All operations possible via CLI. Power users productive immediately.

Error messages

Bad error message:

Error: Validation failed

Good error message:

Error: Validation failed for process instance creation:
  - bpmnProcessId: Process 'hello-world' has no version 5 (latest is 3)
  - variables.amount: Expected number, got string "100"

Hint: Use --version=latest or specify existing version (1, 2, or 3)
Documentation: https://docs.mvp.dev/troubleshooting#PROCESS_VERSION_NOT_FOUND

Each error: - What went wrong - Why (which constraint failed) - How to fix - Link to docs

IDE integration

VS Code extension (Phase 2 nice-to-have)

  • Syntax highlighting for BPMN
  • Inline preview of process
  • Auto-complete CEL expressions
  • Jump from BPMN element to worker code
  • Snippets for common patterns

IntelliJ plugin

For Java developers migrating from Camunda.

Onboarding metrics

Track these to validate DX:

Metric Target
Time-to-first-workflow (median) < 30 min
Time-to-production (median) < 1 week
Documentation page views per user 5-10
Help/support tickets per user < 1 first month
Net Promoter Score from devs > 50
Tutorial completion rate > 70%

Survey new developers at 1 week + 1 month.

Anti-patterns to avoid

Don't require kubernetes for local dev

Many devs don't have K8s locally. Docker Compose is universal.
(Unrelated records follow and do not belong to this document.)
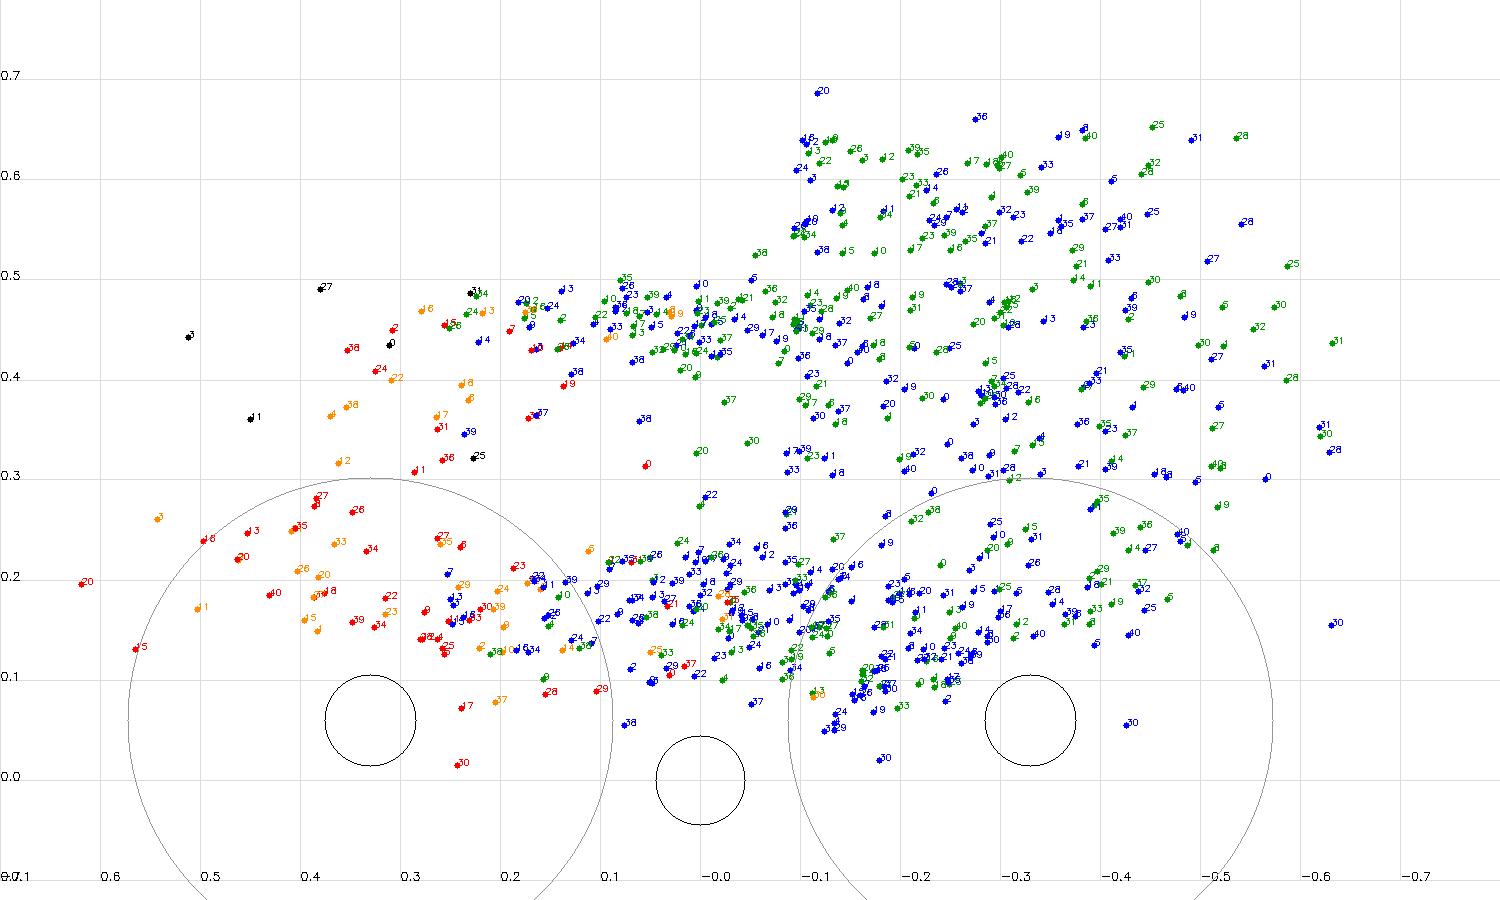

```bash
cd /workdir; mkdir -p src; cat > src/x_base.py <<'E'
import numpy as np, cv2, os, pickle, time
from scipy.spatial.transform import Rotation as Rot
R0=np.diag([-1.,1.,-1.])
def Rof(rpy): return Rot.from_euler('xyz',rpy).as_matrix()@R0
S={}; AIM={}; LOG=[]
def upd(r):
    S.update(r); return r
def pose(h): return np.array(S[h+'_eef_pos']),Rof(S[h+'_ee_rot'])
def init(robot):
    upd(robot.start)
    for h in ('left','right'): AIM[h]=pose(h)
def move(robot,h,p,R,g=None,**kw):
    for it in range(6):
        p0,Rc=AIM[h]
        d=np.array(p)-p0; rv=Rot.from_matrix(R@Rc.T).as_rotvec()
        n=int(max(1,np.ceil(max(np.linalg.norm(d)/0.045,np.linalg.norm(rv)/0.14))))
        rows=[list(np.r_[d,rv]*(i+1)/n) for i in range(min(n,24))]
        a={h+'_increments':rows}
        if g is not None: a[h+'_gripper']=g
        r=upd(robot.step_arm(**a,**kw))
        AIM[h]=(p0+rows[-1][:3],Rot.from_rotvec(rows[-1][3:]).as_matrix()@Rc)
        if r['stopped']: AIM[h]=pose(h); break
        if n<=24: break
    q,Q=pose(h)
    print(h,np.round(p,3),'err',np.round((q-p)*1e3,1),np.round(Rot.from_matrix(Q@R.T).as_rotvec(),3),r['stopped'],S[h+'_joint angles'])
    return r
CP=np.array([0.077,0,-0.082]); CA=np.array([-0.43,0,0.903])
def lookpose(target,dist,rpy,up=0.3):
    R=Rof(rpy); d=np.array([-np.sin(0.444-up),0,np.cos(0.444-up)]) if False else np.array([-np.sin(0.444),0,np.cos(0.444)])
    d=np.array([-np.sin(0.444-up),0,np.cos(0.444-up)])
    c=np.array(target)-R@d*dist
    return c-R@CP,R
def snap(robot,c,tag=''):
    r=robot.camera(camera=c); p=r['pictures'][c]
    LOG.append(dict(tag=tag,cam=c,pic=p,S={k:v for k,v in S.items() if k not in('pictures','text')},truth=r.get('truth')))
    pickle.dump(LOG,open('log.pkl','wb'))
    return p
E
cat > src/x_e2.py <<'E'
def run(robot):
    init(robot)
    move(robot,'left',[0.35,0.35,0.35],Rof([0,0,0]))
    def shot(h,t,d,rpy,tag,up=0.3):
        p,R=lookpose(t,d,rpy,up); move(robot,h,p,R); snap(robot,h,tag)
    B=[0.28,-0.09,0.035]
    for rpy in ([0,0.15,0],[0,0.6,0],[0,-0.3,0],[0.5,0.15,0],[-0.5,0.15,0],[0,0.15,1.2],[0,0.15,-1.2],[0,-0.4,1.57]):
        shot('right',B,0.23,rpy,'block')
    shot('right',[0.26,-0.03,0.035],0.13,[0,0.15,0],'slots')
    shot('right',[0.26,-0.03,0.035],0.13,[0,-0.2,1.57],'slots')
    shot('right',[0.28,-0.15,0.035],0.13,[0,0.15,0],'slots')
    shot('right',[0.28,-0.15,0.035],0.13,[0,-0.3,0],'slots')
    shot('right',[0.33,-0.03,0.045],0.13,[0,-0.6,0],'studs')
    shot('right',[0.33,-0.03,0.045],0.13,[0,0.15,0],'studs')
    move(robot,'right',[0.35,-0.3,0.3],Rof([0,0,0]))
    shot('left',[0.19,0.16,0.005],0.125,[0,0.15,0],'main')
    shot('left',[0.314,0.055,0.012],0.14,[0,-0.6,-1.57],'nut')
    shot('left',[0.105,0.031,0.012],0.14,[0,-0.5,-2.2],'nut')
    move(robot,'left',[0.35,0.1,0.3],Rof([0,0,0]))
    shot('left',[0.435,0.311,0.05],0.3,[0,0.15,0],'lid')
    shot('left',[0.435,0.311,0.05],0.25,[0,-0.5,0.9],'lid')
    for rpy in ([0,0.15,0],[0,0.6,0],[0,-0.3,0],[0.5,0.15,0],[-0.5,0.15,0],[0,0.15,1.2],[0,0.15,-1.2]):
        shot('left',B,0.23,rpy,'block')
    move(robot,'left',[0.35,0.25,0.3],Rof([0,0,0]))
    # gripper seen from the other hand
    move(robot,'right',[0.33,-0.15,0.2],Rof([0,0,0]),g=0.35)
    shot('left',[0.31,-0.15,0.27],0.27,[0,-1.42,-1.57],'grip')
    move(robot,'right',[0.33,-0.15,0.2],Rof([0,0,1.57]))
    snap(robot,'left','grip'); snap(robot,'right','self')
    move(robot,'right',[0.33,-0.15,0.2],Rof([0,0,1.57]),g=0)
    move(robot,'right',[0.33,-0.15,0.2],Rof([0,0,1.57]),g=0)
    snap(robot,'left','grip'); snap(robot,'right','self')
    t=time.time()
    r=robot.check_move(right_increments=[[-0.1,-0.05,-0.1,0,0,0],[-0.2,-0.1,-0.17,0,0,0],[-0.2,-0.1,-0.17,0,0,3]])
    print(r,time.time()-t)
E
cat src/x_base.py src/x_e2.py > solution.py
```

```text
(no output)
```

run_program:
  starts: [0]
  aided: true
Don't make auth complex in dev

AUTH_MODE: dev bypasses OIDC for local. Production uses full OIDC.

Don't bury errors in stack traces

Surface user-friendly errors. Stack trace available with --verbose.

Don't require API keys in tutorial

Dev mode uses simple bearer token. Production introduces OIDC + API keys.

Don't have multiple ways to do everything

One blessed path. Document alternatives clearly.

Documentation maintenance

Documentation rot is real. Strategies:

  • Code examples in docs are tested (linkcheck + executable)
  • API reference auto-generated from OpenAPI
  • Version-pin docs match release version
  • Stale docs flagged via timestamps
  • Community contributions welcome

Marketing the developer story

Public-facing value props:

  1. 15-minute setup vs Camunda's hours
  2. One database vs Camunda's RocksDB + Elasticsearch
  3. Real-time queries vs Camunda's eventually consistent
  4. 80% cheaper at scale
  5. Open source vs Camunda's commercial license
  6. No JVM required vs Camunda's Java-only

DX is product. Investment here pays off in adoption.